In meinem Schreiben versuche ich immer, das Augenmerk und die Sensibilität meiner Leser und Leserinnen auf das große Ganze zu lenken. Ich habe mich am allwissenden Erzähler abgearbeitet, habe mit fragmentarischen Formen provoziert, indem ich suggerierte, es gebe Konstellationen, die über die simple Summe von Bestandteilen hinausgehen und einen eigenen Sinn kreieren. Mir scheint, die Literatur als unaufhörlicher Prozess des Erzählens der Welt hat größere Möglichkeiten als irgendetwas sonst, diese Welt in ihrer gesamten Perspektive gegenseitiger Einflüsse und Verbindungen zu zeigen. Weit gefasst, so weit wie möglich, ist sie von ihrer Natur her ein Netz, das die verzweigte, umfassende Korrespondenz zwischen allen Teilhabern des Seins verbindet und abbildet – eine raffinierte und ganz besondere, präzise und zugleich totale Art der zwischenmenschlichen Kommunikation.

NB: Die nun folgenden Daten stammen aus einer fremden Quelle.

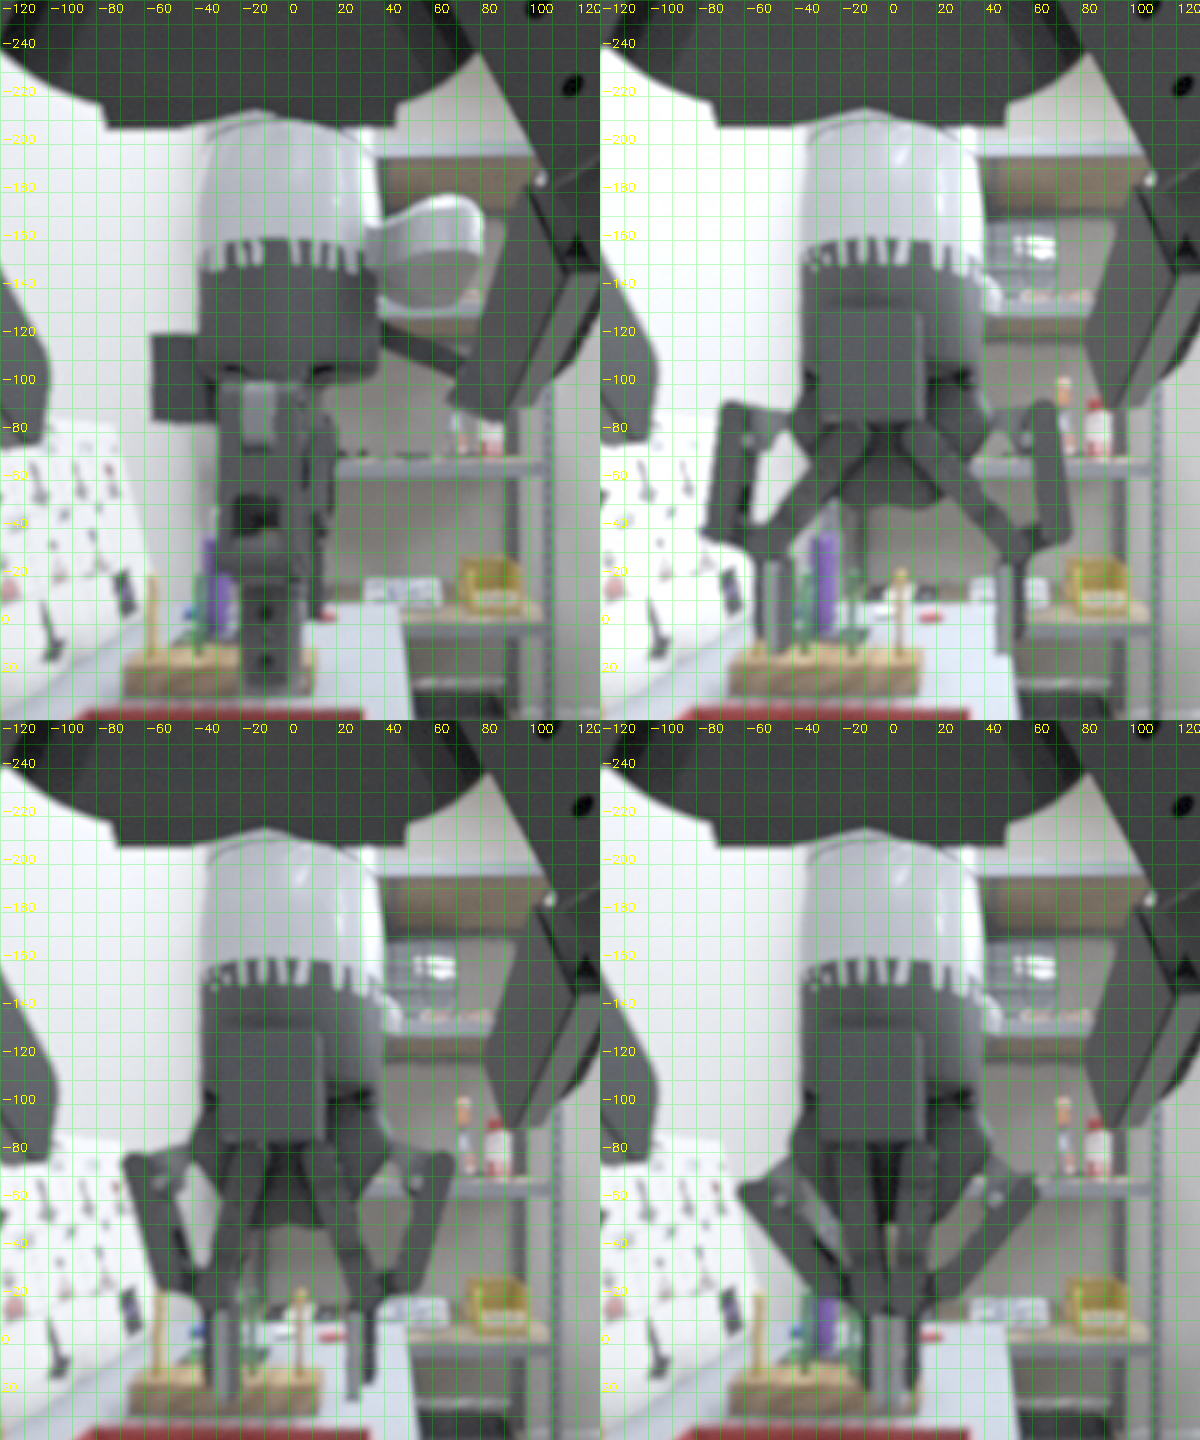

Ich komme in diesem Text immer wieder auf die Literatur zu sprechen – hier erwähne ich Kairos, da beziehe ich mich auf Flammarion und den anonymen Holzstich, den er irgendwo auftrieb, um sein Buch L’atmosphère. Météorologie populaire zu illustrieren. Viele Menschen, das weiß ich, sehen Literatur als leichte Unterhaltung an, in Form von Büchern, die man »wegliest« – ein Zeitvertreib, ohne den es sich ebenso glücklich und erfüllt leben lässt. Im weitesten Verständnis aber ist die Literatur ein Sesam der anderen Gesichtspunkte, der unterschiedlichen, durch den individuellen Verstand der einzelnen Menschen gefilterten Weltsichten. Und darin lässt sie sich mit nichts anderem vergleichen. Literatur, auch die älteste, die mündlich überlieferte Literatur, schafft Ideen und zeichnet Perspektiven, die sich tief in unserem Verstand verankern und ihn formatieren – ob wir es nun wollen oder nicht. Sie ist die Heimat der Philosophen (was ist denn Platons Gastmahl anderes als ein Stück gute Literatur?), bei ihr beginnt das Philosophieren.
Es wäre schwierig, eine Vision der Literatur für neue Zeiten zu kreieren, insbesondere, weil gut informierte Quellen zu wissen meinen, dass eben derzeit die letzte lesende Generation heranwächst. Trotzdem möchte ich, dass wir uns weiterhin zugestehen, neue Geschichten zu ersinnen, neue Begriffe und neue Wörter. Zugleich aber weiß ich, dass in der Welt – in diesem gewaltigen, wandelbaren, flirrenden Universum – nichts jemals neu ist. Es ist lediglich eine andere Konfiguration, die die Dinge auf andere Weise darstellt, neue Assoziationen und damit neue Begriffe schafft. Der Terminus »Anthropozän« ist gerade einmal dreißig Jahre alt, doch dank ihm sind wir imstande zu begreifen, was rings um uns und mit uns geschieht. Er setzt sich aus zwei gut bekannten griechischen Wörtern zusammen: ánthrōpos (Mensch) und kainós (neu), und er beweist den großen Einfluss des Menschen auf die weltweit vor sich gehenden Prozesse in der Natur.